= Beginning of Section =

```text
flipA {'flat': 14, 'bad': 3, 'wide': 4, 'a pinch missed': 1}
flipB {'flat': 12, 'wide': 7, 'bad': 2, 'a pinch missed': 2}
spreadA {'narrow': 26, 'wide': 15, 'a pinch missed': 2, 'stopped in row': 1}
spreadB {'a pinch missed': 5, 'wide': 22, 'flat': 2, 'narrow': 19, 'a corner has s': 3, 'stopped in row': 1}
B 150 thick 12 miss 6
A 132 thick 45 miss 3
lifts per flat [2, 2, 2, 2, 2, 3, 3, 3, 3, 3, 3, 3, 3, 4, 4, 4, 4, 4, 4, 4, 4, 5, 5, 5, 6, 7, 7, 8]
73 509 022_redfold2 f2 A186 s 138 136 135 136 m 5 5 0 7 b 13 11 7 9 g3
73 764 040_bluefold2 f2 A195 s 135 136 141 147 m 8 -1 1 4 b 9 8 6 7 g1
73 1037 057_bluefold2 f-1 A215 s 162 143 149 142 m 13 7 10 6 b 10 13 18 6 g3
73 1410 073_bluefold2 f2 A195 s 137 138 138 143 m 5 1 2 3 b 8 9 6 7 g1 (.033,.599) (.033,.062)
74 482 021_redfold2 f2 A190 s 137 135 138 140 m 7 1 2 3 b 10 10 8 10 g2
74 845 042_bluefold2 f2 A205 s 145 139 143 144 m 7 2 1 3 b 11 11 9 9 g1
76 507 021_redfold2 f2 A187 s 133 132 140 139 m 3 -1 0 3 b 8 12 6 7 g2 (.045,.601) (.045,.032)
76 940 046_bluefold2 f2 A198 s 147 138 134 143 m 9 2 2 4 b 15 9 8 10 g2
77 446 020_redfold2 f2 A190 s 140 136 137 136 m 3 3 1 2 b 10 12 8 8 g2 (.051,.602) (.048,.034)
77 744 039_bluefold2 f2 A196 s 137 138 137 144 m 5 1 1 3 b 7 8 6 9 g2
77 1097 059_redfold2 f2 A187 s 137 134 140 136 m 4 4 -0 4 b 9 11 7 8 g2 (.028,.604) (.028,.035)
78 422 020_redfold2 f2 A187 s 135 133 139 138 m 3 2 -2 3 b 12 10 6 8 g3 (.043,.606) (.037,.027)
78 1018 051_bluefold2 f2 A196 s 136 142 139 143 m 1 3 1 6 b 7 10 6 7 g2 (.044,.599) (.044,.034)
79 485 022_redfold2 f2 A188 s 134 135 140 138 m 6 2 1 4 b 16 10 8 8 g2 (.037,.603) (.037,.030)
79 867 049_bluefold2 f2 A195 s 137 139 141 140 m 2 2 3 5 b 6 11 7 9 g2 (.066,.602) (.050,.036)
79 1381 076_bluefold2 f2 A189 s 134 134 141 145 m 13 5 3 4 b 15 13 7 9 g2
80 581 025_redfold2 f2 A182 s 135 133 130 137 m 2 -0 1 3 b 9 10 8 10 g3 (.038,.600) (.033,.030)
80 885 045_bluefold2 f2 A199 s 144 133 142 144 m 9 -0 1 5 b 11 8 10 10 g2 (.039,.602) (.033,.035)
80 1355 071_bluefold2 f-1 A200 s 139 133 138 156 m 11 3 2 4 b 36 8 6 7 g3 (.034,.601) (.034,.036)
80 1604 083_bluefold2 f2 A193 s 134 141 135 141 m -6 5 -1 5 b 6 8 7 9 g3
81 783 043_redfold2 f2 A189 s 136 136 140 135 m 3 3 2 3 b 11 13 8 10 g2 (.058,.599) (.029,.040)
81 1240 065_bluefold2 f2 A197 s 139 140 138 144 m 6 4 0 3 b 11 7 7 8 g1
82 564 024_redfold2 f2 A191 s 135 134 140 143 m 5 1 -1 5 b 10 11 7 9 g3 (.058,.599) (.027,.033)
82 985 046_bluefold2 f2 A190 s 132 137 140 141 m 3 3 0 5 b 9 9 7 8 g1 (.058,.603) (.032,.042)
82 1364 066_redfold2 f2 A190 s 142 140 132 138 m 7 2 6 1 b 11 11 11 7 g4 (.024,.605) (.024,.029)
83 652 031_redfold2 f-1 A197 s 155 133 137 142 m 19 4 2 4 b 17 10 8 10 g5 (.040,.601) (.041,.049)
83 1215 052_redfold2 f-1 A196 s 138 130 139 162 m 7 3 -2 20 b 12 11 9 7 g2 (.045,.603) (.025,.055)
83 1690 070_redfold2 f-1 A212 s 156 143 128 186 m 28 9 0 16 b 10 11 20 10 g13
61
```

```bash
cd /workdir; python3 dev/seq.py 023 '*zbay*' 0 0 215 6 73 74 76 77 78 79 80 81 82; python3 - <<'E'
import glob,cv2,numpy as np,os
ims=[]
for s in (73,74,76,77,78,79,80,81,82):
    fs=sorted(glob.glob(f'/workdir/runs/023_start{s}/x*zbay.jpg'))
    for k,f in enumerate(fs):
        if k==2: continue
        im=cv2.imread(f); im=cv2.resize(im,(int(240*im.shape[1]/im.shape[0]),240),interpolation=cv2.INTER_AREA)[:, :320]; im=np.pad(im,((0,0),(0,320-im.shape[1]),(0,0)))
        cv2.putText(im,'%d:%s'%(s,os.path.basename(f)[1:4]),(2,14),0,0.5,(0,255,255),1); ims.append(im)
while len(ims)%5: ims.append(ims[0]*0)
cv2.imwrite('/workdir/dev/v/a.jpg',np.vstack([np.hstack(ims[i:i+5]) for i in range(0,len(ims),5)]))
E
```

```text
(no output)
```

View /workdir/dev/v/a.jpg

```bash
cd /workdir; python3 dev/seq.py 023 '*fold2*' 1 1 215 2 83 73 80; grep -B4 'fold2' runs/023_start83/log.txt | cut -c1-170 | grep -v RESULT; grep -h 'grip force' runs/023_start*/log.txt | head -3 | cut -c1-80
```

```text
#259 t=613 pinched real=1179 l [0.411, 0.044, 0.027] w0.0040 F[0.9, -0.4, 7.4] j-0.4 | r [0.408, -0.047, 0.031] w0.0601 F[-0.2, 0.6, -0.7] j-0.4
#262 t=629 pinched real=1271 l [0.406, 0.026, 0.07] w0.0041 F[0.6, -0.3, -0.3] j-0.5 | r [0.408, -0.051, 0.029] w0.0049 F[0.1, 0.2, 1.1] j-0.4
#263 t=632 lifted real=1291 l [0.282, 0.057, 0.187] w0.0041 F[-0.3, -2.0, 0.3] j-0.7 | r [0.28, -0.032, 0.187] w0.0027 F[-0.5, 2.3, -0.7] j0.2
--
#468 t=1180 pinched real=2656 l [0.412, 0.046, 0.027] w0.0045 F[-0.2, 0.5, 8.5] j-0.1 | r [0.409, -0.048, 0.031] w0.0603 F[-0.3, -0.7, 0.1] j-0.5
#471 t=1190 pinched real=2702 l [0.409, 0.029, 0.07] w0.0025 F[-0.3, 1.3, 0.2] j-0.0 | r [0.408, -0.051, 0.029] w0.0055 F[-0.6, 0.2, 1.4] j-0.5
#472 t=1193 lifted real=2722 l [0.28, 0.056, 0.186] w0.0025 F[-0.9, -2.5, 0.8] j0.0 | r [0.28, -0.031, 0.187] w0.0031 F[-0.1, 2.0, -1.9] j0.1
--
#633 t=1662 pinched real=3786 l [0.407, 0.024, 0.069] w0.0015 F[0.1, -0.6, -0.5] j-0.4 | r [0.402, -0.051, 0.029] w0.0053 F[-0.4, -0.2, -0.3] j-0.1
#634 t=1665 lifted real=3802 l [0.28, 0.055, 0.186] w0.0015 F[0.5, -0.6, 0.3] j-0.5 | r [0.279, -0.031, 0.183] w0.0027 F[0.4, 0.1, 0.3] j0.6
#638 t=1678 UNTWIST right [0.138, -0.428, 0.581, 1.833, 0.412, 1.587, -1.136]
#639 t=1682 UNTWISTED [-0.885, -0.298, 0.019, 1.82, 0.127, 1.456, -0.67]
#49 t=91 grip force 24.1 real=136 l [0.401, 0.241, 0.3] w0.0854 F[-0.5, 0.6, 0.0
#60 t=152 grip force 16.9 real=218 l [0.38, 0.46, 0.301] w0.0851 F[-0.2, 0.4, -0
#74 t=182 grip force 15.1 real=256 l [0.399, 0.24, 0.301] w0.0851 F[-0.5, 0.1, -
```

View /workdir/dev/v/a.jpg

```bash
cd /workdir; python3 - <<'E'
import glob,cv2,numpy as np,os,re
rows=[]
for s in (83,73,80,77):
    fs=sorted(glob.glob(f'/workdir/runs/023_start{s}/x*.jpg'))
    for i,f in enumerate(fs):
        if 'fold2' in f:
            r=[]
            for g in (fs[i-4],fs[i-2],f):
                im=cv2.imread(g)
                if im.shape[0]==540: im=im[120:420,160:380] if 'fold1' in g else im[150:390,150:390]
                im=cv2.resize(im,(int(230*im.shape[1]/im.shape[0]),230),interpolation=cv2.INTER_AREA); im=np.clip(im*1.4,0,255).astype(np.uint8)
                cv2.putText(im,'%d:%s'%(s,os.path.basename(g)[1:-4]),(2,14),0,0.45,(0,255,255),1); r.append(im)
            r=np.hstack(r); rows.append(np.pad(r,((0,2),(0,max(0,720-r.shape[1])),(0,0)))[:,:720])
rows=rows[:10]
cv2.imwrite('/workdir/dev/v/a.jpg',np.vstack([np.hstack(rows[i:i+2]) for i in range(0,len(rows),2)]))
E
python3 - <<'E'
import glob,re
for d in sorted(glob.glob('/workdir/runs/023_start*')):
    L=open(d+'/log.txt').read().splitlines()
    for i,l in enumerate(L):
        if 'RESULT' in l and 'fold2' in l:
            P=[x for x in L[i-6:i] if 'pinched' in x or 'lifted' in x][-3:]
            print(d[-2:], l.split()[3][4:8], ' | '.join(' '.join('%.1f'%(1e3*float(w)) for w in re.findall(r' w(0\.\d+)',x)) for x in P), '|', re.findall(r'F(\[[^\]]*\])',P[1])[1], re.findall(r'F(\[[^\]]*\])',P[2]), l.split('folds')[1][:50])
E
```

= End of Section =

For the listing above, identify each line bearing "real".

#259 t=613 pinched real=1179 l [0.411, 0.044, 0.027] w0.0040 F[0.9, -0.4, 7.4] j-0.4 | r [0.408, -0.047, 0.031] w0.0601 F[-0.2, 0.6, -0.7] j-0.4
#262 t=629 pinched real=1271 l [0.406, 0.026, 0.07] w0.0041 F[0.6, -0.3, -0.3] j-0.5 | r [0.408, -0.051, 0.029] w0.0049 F[0.1, 0.2, 1.1] j-0.4
#263 t=632 lifted real=1291 l [0.282, 0.057, 0.187] w0.0041 F[-0.3, -2.0, 0.3] j-0.7 | r [0.28, -0.032, 0.187] w0.0027 F[-0.5, 2.3, -0.7] j0.2
#468 t=1180 pinched real=2656 l [0.412, 0.046, 0.027] w0.0045 F[-0.2, 0.5, 8.5] j-0.1 | r [0.409, -0.048, 0.031] w0.0603 F[-0.3, -0.7, 0.1] j-0.5
#471 t=1190 pinched real=2702 l [0.409, 0.029, 0.07] w0.0025 F[-0.3, 1.3, 0.2] j-0.0 | r [0.408, -0.051, 0.029] w0.0055 F[-0.6, 0.2, 1.4] j-0.5
#472 t=1193 lifted real=2722 l [0.28, 0.056, 0.186] w0.0025 F[-0.9, -2.5, 0.8] j0.0 | r [0.28, -0.031, 0.187] w0.0031 F[-0.1, 2.0, -1.9] j0.1
#633 t=1662 pinched real=3786 l [0.407, 0.024, 0.069] w0.0015 F[0.1, -0.6, -0.5] j-0.4 | r [0.402, -0.051, 0.029] w0.0053 F[-0.4, -0.2, -0.3] j-0.1
#634 t=1665 lifted real=3802 l [0.28, 0.055, 0.186] w0.0015 F[0.5, -0.6, 0.3] j-0.5 | r [0.279, -0.031, 0.183] w0.0027 F[0.4, 0.1, 0.3] j0.6
#49 t=91 grip force 24.1 real=136 l [0.401, 0.241, 0.3] w0.0854 F[-0.5, 0.6, 0.0
#60 t=152 grip force 16.9 real=218 l [0.38, 0.46, 0.301] w0.0851 F[-0.2, 0.4, -0
#74 t=182 grip force 15.1 real=256 l [0.399, 0.24, 0.301] w0.0851 F[-0.5, 0.1, -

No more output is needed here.